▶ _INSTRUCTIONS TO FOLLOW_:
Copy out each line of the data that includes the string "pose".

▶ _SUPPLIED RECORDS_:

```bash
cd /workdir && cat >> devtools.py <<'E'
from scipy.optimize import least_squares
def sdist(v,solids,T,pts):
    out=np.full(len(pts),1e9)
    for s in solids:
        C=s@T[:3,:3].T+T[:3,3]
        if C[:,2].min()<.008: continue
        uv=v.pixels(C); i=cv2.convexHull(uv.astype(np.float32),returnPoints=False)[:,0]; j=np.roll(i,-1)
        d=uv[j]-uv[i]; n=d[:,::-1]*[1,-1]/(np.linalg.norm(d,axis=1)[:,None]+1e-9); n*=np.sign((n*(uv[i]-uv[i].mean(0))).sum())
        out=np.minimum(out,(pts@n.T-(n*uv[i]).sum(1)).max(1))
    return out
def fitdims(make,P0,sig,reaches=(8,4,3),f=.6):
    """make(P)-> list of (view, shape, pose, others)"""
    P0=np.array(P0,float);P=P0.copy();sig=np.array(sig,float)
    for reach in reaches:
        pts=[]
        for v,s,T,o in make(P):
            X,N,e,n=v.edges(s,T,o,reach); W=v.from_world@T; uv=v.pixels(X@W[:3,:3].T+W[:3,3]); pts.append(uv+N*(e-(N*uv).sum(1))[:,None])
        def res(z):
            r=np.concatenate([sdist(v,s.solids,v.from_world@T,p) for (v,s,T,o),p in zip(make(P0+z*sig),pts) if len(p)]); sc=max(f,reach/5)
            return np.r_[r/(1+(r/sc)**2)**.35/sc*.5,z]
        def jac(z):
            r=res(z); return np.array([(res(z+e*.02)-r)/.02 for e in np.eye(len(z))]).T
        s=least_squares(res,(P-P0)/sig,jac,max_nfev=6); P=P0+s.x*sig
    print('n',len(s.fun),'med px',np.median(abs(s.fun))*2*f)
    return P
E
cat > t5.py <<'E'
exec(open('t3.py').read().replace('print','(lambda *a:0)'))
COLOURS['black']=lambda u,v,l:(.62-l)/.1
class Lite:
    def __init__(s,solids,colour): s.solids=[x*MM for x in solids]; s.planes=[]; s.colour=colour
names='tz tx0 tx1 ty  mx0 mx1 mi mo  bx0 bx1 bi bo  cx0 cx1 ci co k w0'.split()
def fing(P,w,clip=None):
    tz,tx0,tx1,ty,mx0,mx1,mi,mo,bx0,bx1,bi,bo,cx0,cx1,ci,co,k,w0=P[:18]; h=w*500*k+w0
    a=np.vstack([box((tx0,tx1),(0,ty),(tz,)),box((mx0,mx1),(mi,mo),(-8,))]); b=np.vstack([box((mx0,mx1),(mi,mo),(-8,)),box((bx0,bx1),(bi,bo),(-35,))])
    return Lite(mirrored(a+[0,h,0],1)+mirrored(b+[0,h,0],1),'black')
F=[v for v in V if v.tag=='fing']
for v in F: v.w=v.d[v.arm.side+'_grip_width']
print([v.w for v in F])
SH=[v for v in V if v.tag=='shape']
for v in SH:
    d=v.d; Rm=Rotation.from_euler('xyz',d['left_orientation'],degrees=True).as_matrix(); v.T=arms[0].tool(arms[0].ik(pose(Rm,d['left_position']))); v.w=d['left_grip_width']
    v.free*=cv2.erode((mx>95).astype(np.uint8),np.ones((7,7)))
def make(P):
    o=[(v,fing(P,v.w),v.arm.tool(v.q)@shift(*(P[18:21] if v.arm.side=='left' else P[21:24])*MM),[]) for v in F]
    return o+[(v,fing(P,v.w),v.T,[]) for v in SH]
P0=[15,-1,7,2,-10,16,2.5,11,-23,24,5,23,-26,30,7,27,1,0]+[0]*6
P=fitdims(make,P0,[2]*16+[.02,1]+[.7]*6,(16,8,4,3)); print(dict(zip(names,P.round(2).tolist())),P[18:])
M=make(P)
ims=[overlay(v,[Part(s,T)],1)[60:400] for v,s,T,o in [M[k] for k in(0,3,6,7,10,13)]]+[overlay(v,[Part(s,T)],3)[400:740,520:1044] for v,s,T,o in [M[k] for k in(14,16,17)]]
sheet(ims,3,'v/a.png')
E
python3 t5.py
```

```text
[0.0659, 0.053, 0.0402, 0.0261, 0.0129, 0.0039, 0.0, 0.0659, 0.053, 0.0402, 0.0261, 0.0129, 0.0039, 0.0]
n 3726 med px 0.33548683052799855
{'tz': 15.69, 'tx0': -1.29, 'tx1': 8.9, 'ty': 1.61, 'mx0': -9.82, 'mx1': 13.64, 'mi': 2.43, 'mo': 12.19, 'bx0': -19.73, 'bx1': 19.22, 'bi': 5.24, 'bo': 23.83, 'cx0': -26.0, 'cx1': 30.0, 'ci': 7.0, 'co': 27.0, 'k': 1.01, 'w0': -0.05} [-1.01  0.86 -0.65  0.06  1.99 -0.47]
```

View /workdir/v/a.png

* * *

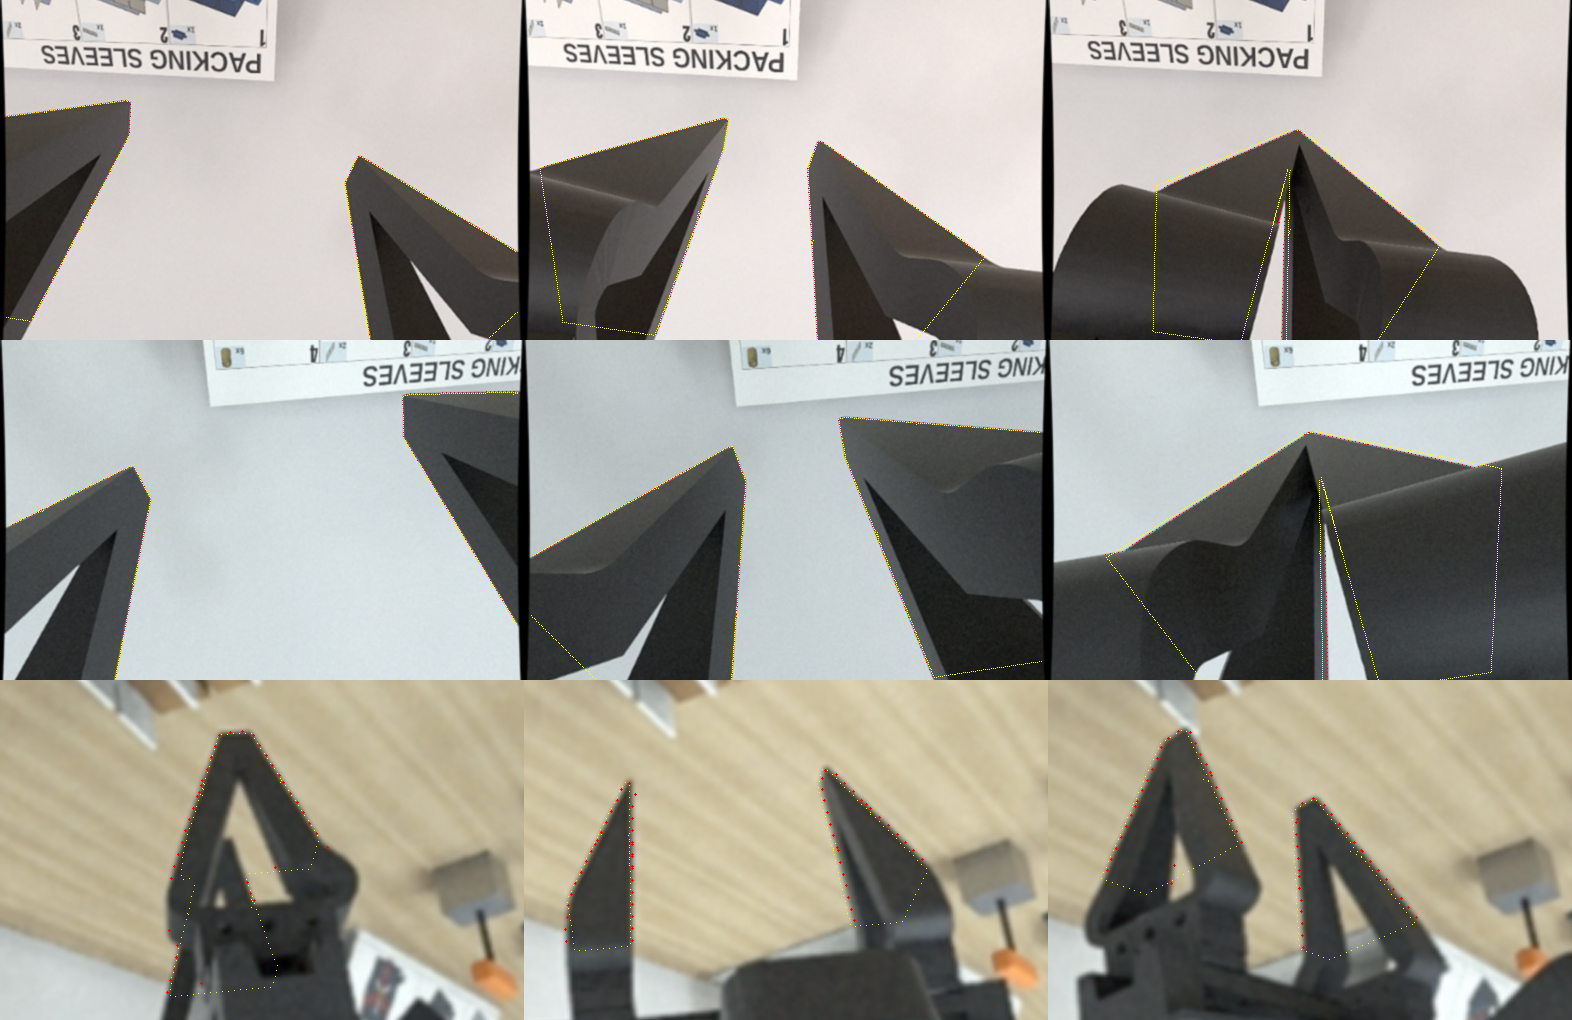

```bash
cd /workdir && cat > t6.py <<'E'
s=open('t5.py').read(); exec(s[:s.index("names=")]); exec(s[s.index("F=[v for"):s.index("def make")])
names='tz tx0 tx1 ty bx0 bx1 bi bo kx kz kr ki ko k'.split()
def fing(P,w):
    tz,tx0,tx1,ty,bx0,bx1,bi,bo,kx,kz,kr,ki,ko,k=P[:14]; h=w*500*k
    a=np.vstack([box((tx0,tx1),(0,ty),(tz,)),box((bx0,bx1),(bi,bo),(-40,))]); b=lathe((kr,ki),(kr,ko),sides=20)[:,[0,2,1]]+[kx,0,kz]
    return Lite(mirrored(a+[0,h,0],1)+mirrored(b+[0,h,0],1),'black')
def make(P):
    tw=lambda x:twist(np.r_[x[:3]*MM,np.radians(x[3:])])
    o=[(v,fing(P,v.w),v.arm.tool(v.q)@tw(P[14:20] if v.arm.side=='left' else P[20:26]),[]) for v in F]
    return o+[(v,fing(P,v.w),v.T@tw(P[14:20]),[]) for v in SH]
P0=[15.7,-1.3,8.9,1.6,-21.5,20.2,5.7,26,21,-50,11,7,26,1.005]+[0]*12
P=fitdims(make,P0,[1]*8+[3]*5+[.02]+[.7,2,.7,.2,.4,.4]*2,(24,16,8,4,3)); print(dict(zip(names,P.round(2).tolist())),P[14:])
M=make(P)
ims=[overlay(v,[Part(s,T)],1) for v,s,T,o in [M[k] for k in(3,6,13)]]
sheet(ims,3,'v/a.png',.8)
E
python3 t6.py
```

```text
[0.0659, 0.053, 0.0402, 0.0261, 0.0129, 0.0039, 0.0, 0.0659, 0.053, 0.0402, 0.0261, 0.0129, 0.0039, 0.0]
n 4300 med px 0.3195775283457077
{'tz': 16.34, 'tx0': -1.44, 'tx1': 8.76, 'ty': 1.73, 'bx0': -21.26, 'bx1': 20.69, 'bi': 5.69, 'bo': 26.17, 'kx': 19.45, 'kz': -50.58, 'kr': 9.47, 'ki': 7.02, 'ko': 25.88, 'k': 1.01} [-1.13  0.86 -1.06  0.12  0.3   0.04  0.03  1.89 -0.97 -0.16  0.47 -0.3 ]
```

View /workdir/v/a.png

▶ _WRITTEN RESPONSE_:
    """make(P)-> list of (view, shape, pose, others)"""
    d=v.d; Rm=Rotation.from_euler('xyz',d['left_orientation'],degrees=True).as_matrix(); v.T=arms[0].tool(arms[0].ik(pose(Rm,d['left_position']))); v.w=d['left_grip_width']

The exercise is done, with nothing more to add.